Portimão mayor Isilda Gomes returned essentially empty-handed yesterday from her trip to Lisbon to plead the borough’s case for reopening to prime minister António Costa.
Today, the town’s business people staged a demonstration outside the Town Hall, and by all accounts the mayor was not there to meet them.
Said a comment over the Portimão Sempre Facebook page: “The mayor of Portimão was very happy to be on television last night, but lamentably when shopkeepers and businesspeople took to the streets, she didn’t show her face. Being a mayor is more than going on television. It is being on the ground with your townsfolk, madam mayor”.
To be fair, Ms Gomes does understand the anger and despair of local people who have now seen three days in which not one case of Covid-19 has been found in mass-testing exercises.
She told SIC late night news that “ “People don’t want promises of government support. They want to work”.
Portimão was ‘sent back’ to the first stage of deconfinement over two weeks ago, and since that point all non-essential business has had to be done from the doorstep of establishments. No one is allowed over the thresholds. As Ms Gomes admitted, it has decimated business turnover.
Cafés and restaurants which enjoyed a brief two-week period serving clients on terraces, were forced to shut up shop and stop working for what was a third time since the start of the pandemic. This is now persisting into the third tense week.
Messages held by protesters today included a number that said “another week with no food on the table”.
Portimão is the only municipality ‘left behind’ in the first stage of deconfinement. Almost all boroughs in the country are back to running businesses, even at weekends.
Some however are still restricted, and have also been complaining.
None feel the government’s decisions are justified – particularly considering the minimal number of cases nationally, and the fact that Covid wards up and down the country are under no pressure.
Indeed, the number of patients in hospital with complications from Covid-19 “hasn’t been this low since last summer”, say reports.
It wasn’t long ago that virologist Pedro Simas queried the policy of reconfining municipalities on the basis of new cases, saying 90% of the mortality risks from Covid have already been eliminated in Portugal. New cases now are simply contributing to herd immunity, the piont where the virus becomes endemic (click here).
What is fairly certain is that next Thursday’s ‘evaluation’ of the national Covid situation will see Portimão at last ‘set free’.

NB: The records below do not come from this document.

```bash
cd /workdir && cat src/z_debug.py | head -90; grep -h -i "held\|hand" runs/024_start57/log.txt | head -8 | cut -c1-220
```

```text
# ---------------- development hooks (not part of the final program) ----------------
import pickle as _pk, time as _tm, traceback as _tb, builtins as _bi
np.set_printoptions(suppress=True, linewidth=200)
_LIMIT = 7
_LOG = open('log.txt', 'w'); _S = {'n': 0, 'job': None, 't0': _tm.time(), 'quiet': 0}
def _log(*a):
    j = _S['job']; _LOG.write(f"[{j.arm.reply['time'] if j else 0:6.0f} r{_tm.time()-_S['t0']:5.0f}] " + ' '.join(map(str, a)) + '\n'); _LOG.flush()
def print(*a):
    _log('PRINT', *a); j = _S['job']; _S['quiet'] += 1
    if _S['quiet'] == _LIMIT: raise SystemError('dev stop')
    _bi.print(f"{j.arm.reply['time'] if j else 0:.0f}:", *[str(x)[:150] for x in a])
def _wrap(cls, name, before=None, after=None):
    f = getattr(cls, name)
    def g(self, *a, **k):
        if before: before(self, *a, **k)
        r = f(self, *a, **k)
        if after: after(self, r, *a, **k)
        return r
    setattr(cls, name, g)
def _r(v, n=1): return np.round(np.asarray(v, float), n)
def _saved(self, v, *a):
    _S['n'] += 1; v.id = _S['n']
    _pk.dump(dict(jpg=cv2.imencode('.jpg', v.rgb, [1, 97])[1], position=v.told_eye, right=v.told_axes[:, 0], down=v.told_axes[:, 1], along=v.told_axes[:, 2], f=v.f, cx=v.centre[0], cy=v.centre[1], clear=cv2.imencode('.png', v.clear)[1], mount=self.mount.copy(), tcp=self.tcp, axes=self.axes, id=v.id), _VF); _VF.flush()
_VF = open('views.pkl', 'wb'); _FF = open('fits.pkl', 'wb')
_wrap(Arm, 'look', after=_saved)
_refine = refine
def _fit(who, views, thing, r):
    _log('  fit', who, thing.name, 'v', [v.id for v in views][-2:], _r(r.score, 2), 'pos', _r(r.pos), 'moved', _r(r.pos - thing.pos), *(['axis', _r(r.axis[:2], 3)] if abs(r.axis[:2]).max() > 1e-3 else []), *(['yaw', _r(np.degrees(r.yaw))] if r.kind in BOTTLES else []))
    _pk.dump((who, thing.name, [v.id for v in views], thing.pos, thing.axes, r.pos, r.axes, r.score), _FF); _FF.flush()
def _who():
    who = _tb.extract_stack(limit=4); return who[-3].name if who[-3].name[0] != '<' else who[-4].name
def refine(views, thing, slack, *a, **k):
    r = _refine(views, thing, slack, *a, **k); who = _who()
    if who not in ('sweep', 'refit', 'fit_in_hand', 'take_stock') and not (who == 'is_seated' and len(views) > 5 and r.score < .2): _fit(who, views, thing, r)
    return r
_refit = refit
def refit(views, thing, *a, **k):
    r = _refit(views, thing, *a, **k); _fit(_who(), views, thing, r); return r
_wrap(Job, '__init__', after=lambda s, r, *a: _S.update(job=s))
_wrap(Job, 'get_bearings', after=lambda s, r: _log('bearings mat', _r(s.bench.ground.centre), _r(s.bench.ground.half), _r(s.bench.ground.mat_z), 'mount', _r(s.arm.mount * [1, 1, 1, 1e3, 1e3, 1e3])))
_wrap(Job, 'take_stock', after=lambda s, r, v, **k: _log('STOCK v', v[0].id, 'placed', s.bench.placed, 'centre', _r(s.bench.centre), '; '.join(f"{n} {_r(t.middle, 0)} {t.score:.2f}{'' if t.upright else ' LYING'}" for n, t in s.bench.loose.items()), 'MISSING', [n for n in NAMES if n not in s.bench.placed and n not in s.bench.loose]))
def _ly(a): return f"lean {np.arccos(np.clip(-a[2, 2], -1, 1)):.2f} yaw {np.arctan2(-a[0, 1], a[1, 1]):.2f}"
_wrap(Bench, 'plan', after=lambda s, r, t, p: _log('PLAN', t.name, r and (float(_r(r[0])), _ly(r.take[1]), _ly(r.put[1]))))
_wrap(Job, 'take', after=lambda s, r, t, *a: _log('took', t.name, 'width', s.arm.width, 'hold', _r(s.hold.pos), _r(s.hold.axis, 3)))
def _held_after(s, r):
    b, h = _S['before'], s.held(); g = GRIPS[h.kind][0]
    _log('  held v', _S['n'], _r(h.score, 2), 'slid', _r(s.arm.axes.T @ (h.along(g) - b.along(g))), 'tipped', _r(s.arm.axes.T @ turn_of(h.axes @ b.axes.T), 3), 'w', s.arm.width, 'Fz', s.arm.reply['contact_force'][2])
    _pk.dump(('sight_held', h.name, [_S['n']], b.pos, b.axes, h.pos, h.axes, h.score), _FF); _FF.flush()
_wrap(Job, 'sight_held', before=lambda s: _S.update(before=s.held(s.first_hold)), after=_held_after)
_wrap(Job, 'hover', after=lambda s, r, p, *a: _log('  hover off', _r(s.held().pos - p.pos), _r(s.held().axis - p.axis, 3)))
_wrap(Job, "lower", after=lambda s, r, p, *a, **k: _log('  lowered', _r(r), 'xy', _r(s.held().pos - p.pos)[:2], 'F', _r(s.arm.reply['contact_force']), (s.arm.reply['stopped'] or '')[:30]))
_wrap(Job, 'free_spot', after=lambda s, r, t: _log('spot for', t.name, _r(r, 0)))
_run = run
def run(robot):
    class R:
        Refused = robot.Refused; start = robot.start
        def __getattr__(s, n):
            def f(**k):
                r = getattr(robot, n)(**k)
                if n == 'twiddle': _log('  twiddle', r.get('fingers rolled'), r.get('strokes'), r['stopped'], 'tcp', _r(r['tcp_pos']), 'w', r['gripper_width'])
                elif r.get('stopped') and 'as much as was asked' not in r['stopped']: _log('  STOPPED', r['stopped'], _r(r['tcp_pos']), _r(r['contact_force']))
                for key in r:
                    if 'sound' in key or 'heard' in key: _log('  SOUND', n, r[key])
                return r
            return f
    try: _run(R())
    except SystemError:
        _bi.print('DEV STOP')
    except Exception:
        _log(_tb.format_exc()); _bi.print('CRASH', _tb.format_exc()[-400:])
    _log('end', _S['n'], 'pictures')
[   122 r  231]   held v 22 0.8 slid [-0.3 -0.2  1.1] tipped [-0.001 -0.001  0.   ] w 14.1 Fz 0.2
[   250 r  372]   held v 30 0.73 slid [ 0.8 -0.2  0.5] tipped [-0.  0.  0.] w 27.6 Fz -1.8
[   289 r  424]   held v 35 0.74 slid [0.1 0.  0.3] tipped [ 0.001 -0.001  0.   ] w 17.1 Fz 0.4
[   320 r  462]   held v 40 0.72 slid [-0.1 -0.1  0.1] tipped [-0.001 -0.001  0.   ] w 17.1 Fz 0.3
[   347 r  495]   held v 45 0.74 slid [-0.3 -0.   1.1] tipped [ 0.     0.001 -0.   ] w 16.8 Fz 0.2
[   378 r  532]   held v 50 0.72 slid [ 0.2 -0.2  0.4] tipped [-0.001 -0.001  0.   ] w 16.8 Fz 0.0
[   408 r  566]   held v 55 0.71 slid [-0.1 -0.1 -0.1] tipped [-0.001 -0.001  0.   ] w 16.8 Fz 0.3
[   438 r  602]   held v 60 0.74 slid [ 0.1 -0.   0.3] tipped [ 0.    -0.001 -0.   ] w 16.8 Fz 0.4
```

Ms Gomes told SIC that the prime minister has assured her that the minute Portimão hits a rolling average of cases below the stipulated red line of 120 per 100,000, it will be able to ‘catch up’ with the rest of the country and go straight from stage one to stage four of deconfinement.
But she said “at this point” after so many weeks of enforced idleness, every day of lost business counts.
Some businesses may never reopen, one of the protestors predicted on air with TVI today.
All those present seemed to affirm that government support – however much it is dressed up by ministers for the media – is “garbage”.